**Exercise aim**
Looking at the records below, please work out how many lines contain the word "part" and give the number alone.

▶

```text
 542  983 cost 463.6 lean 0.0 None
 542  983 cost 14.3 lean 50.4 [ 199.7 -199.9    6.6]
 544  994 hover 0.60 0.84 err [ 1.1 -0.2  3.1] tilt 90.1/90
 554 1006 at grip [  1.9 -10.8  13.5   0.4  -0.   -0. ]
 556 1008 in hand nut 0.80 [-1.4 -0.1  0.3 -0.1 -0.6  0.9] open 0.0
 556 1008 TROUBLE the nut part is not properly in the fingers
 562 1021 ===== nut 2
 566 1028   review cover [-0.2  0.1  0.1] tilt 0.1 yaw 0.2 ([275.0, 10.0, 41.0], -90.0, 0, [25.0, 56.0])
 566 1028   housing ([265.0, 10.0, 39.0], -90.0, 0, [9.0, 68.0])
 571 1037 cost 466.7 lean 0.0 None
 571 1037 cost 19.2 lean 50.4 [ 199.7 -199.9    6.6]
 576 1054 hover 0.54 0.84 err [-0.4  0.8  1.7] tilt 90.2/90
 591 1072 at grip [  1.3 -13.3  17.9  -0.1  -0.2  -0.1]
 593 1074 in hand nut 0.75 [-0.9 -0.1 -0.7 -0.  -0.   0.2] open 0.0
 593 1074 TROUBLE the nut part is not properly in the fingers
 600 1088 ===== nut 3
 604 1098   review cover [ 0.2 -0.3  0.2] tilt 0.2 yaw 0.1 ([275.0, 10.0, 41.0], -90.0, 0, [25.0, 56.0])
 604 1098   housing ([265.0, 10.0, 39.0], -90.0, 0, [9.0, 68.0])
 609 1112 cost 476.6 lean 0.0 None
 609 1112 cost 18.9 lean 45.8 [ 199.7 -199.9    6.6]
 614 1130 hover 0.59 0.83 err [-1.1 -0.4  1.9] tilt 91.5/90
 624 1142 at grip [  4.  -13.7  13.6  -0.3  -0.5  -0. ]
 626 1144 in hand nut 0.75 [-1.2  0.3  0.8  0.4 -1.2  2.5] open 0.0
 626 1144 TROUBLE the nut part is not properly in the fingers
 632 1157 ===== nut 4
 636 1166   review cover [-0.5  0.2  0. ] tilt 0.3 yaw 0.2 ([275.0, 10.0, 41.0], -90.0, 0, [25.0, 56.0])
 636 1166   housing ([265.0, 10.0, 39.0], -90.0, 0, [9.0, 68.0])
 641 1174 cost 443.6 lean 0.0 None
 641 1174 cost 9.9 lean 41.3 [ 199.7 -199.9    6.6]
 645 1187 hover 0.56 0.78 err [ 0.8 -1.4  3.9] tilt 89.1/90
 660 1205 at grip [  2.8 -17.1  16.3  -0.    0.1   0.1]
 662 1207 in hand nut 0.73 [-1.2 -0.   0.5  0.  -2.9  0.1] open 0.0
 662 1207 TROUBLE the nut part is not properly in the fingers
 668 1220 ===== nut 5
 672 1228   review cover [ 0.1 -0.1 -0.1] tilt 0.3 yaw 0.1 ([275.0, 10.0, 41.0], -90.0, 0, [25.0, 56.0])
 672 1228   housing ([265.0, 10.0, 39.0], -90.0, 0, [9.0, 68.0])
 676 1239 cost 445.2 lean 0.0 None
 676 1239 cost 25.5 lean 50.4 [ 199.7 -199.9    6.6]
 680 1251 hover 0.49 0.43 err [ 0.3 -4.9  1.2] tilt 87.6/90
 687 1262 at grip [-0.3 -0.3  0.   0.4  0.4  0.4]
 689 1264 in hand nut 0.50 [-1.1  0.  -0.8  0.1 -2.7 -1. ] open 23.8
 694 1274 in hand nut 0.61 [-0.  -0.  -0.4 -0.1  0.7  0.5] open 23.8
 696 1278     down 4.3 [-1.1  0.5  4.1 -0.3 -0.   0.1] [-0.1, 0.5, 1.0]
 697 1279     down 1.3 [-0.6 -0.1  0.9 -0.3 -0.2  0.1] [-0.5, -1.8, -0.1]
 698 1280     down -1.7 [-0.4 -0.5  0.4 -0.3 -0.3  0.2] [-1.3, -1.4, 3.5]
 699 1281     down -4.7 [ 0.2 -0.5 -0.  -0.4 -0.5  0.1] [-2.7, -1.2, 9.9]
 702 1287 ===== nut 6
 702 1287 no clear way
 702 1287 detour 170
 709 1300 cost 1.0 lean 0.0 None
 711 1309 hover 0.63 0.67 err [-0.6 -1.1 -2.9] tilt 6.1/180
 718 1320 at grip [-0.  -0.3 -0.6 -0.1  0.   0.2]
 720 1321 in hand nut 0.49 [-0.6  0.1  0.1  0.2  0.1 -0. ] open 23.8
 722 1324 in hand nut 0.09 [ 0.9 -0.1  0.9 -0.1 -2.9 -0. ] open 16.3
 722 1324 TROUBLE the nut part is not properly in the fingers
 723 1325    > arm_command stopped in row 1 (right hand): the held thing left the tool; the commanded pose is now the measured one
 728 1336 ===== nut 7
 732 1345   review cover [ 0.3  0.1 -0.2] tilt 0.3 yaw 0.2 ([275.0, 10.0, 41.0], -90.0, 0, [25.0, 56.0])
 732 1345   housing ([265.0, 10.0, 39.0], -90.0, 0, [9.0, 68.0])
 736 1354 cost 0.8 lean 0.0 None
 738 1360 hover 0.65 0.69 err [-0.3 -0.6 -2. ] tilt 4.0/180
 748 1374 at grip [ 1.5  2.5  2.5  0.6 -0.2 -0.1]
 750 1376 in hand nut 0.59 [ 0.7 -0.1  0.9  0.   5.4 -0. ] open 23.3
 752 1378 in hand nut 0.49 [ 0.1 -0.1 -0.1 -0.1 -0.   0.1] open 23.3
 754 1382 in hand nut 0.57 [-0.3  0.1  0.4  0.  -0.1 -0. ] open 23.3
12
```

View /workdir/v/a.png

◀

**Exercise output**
5